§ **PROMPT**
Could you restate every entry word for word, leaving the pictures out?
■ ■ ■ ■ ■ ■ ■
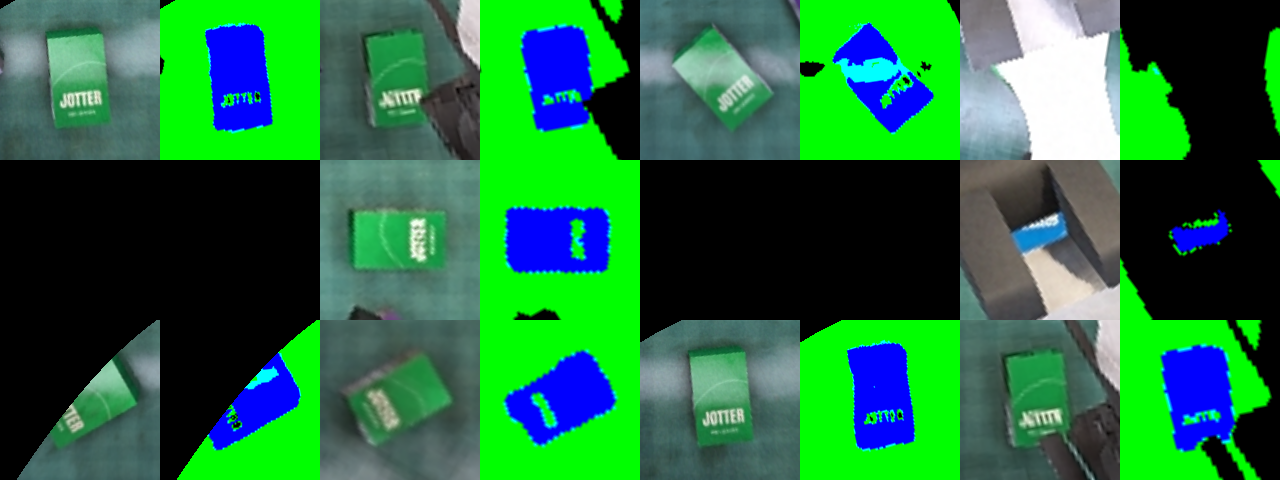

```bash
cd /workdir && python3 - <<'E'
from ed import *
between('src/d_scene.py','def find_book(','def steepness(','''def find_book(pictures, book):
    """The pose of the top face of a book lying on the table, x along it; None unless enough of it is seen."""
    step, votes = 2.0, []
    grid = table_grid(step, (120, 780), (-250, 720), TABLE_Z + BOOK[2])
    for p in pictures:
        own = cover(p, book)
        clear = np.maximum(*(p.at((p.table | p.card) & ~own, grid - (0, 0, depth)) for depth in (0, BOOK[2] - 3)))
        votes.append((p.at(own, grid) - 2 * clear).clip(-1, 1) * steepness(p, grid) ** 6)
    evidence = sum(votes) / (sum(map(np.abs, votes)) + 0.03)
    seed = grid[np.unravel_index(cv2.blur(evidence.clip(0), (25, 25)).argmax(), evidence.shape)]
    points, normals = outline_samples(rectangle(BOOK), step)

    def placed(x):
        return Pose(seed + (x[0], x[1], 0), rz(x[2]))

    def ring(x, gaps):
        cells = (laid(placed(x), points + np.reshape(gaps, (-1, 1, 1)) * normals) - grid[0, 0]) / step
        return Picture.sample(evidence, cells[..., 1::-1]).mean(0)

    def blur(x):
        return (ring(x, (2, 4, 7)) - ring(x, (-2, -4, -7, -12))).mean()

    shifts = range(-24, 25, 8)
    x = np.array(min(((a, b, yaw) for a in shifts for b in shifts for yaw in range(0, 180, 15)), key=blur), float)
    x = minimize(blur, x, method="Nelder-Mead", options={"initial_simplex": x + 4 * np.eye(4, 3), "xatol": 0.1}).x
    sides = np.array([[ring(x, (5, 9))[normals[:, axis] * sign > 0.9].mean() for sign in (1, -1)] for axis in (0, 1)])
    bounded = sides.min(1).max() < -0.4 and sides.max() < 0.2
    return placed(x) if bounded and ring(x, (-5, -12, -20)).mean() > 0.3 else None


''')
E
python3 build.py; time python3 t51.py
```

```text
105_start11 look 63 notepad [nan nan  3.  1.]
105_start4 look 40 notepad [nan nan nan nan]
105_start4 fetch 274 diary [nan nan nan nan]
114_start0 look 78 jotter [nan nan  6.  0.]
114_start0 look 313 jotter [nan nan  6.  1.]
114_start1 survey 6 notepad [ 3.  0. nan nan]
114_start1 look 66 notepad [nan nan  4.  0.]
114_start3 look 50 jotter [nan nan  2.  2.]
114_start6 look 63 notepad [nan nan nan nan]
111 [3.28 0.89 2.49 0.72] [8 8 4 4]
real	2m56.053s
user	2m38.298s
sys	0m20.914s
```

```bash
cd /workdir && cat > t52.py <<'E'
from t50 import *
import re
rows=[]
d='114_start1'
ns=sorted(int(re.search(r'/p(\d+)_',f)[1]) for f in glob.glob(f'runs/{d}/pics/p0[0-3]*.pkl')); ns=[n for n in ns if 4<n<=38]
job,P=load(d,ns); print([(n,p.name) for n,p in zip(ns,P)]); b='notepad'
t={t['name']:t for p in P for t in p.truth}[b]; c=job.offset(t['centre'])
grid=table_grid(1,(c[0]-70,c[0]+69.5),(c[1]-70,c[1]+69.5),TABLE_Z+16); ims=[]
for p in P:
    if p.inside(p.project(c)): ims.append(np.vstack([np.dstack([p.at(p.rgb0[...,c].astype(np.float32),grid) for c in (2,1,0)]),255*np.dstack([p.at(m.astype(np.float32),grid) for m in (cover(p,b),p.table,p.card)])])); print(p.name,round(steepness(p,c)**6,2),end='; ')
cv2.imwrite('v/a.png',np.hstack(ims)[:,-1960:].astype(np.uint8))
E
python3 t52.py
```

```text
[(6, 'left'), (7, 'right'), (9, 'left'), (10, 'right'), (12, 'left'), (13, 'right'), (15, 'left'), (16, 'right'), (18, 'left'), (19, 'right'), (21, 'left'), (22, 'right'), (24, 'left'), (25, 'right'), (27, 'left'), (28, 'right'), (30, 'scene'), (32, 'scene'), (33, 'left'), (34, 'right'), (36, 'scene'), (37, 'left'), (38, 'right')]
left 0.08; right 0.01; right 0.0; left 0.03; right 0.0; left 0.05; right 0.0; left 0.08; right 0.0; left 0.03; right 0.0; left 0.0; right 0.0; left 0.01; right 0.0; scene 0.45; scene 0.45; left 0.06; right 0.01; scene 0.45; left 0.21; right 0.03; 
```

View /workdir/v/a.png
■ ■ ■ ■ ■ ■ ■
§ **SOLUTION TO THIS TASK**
```bash
cd /workdir && python3 - <<'E'
from ed import *
between('src/d_scene.py','def find_book(','def steepness(','''def find_book(pictures, book):
    """The pose of the top face of a book lying on the table, x along it; None unless enough of it is seen."""
    step, votes = 2.0, []
    grid = table_grid(step, (120, 780), (-250, 720), TABLE_Z + BOOK[2])
    for p in pictures:
        own = cover(p, book)
        clear = np.maximum(*(p.at((p.table | p.card) & ~own, grid - (0, 0, depth)) for depth in (0, BOOK[2] - 3)))
        votes.append((p.at(own, grid) - 2 * clear).clip(-1, 1) * steepness(p, grid) ** 6)
    evidence = sum(votes) / (sum(map(np.abs, votes)) + 0.03)
    seed = grid[np.unravel_index(cv2.blur(evidence.clip(0), (25, 25)).argmax(), evidence.shape)]
    points, normals = outline_samples(rectangle(BOOK), step)

    def placed(x):
        return Pose(seed + (x[0], x[1], 0), rz(x[2]))

    def ring(x, gaps):
        cells = (laid(placed(x), points + np.reshape(gaps, (-1, 1, 1)) * normals) - grid[0, 0]) / step
        return Picture.sample(evidence, cells[..., 1::-1]).mean(0)

    def blur(x):
        return (ring(x, (2, 4, 7)) - ring(x, (-2, -4, -7, -12))).mean()

    shifts = range(-24, 25, 8)
    x = np.array(min(((a, b, yaw) for a in shifts for b in shifts for yaw in range(0, 180, 15)), key=blur), float)
    x = minimize(blur, x, method="Nelder-Mead", options={"initial_simplex": x + 4 * np.eye(4, 3), "xatol": 0.1}).x
    sides = np.array([[ring(x, (5, 9))[normals[:, axis] * sign > 0.9].mean() for sign in (1, -1)] for axis in (0, 1)])
    bounded = sides.min(1).max() < -0.4 and sides.max() < 0.2
    return placed(x) if bounded and ring(x, (-5, -12, -20)).mean() > 0.3 else None


''')
E
python3 build.py; time python3 t51.py
```

```text
105_start11 look 63 notepad [nan nan  3.  1.]
105_start4 look 40 notepad [nan nan nan nan]
105_start4 fetch 274 diary [nan nan nan nan]
114_start0 look 78 jotter [nan nan  6.  0.]
114_start0 look 313 jotter [nan nan  6.  1.]
114_start1 survey 6 notepad [ 3.  0. nan nan]
114_start1 look 66 notepad [nan nan  4.  0.]
114_start3 look 50 jotter [nan nan  2.  2.]
114_start6 look 63 notepad [nan nan nan nan]
111 [3.28 0.89 2.49 0.72] [8 8 4 4]
real	2m56.053s
user	2m38.298s
sys	0m20.914s
```

```bash
cd /workdir && cat > t52.py <<'E'
from t50 import *
import re
rows=[]
d='114_start1'
ns=sorted(int(re.search(r'/p(\d+)_',f)[1]) for f in glob.glob(f'runs/{d}/pics/p0[0-3]*.pkl')); ns=[n for n in ns if 4<n<=38]
job,P=load(d,ns); print([(n,p.name) for n,p in zip(ns,P)]); b='notepad'
t={t['name']:t for p in P for t in p.truth}[b]; c=job.offset(t['centre'])
grid=table_grid(1,(c[0]-70,c[0]+69.5),(c[1]-70,c[1]+69.5),TABLE_Z+16); ims=[]
for p in P:
    if p.inside(p.project(c)): ims.append(np.vstack([np.dstack([p.at(p.rgb0[...,c].astype(np.float32),grid) for c in (2,1,0)]),255*np.dstack([p.at(m.astype(np.float32),grid) for m in (cover(p,b),p.table,p.card)])])); print(p.name,round(steepness(p,c)**6,2),end='; ')
cv2.imwrite('v/a.png',np.hstack(ims)[:,-1960:].astype(np.uint8))
E
python3 t52.py
```

```text
[(6, 'left'), (7, 'right'), (9, 'left'), (10, 'right'), (12, 'left'), (13, 'right'), (15, 'left'), (16, 'right'), (18, 'left'), (19, 'right'), (21, 'left'), (22, 'right'), (24, 'left'), (25, 'right'), (27, 'left'), (28, 'right'), (30, 'scene'), (32, 'scene'), (33, 'left'), (34, 'right'), (36, 'scene'), (37, 'left'), (38, 'right')]
left 0.08; right 0.01; right 0.0; left 0.03; right 0.0; left 0.05; right 0.0; left 0.08; right 0.0; left 0.03; right 0.0; left 0.0; right 0.0; left 0.01; right 0.0; scene 0.45; scene 0.45; left 0.06; right 0.01; scene 0.45; left 0.21; right 0.03; 
```

View /workdir/v/a.png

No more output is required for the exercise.